Brunsvigia josephinae is a tall variety, at about a metre in height when fully in flower. The blueish-grey leaves (up to as many as 20), which develop in winter, often lie mostly flat on the ground. Its bulbs are some 200 mm in diameter, with the neck and tunic partially exposed. Brunsvigia josephinae is also distinguished by a single, long, initially flattened, dark pink to red flower bud which shoots from each bulb in autumn. Dark red, tubular 15mm long flowers appear atop stalks, with 30 – 40 flowers per stalk. Bulbs can take 12 -14 years to settle (from seed) before they flower, and bulb growers online note they flower annually once established. I have found mine to flower only every second year in the six or so years I have been at this site.
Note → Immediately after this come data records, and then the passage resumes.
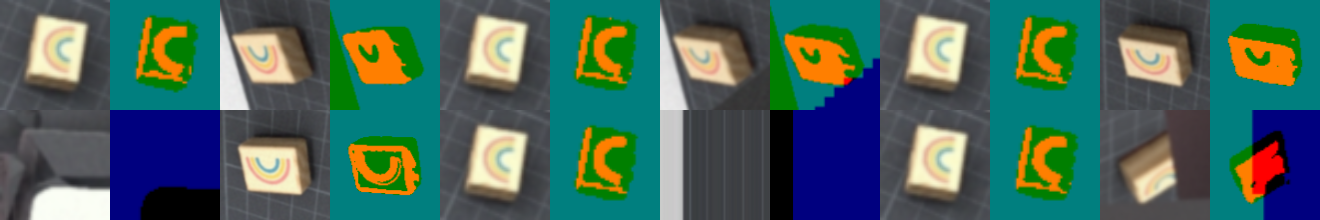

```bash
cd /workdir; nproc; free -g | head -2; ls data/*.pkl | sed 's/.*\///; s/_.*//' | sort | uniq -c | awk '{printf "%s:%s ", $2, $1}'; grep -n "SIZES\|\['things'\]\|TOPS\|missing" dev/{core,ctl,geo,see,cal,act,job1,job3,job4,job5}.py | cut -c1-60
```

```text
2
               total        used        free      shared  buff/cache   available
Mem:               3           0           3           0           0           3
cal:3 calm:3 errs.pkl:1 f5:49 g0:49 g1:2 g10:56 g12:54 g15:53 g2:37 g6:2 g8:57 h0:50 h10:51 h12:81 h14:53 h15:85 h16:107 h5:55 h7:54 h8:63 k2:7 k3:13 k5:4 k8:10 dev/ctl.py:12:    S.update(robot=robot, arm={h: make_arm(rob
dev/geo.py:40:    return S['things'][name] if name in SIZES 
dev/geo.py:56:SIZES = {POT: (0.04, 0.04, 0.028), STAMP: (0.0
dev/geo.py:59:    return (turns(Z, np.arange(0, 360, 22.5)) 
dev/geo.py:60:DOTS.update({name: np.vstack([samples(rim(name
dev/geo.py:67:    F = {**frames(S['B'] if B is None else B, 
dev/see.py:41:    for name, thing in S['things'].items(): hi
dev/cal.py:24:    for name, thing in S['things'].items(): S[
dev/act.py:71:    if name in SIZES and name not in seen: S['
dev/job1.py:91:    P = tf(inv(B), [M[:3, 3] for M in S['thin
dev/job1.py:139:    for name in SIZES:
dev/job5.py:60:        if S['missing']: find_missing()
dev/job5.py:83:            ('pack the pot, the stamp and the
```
From the seed I have been able to collect, I have not had any success with germination. I suspect I am being too generous with soil quality and water, given the tough conditions shown in the documentary. I also seem to recall the commentator noting there was a very brief window of time for seed to germinate in the freshly rain-moistened South African desert sand and clearly I have not been able to emulate these specific conditions. Nor have any seedlings grown in the vicinity of the one parent plant and the neck shows no signs of new bulbs or bulbils.
Wind assisted dispersal is not the only method the species employs to ensure future plants. In their endemic environment, sunbirds, which feed on the nectar in the long red and curved flowers, are known pollinators. Culturally, the dry bulb tunics are used as a wound dressing and it has been stated young Xhosa men use the tunics as plasters after circumcision. Otherwise infusions of the bulbs are used for medicinal purposes or to enhance divination; however, as with all members of the Amaryllis family, Brunsvigia leaves, stems and bulbs contain phenanthridine alkaloids, which can cause vomiting, hypotension and respiratory depression in humans, cats and dogs. Excess salivation and abdominal discomfort is caused by the raphides (needle-shaped crystals) of calcium oxalate, which are most concentrated in the bulbs.
I am in the throes of transplanting as much of this garden as I can manage (while still leaving a flourishing legacy for the new gardeners). I will lift my large, magnificent Brunsvigia bulb when it is dormant and carefully convey it to its new home – a sandy, Mediterranean-climate garden. These may be exactly the conditions that will foster germination of the next round of viable seeds.
I commented to a friend recently on the abundance of Brunsvigia plants in the small settlement to which I have moved. I had it explained to me that when a particular house was for sale over a decade ago, many local gardeners, in the fear this house’s large and splendid clump of very mature Brunsvigia bulbs would be uprooted and destroyed, raised and replanted bulbs around town overnight. These dispersed bulbs are all thriving, an indication mine too will be happy in its new coastal home.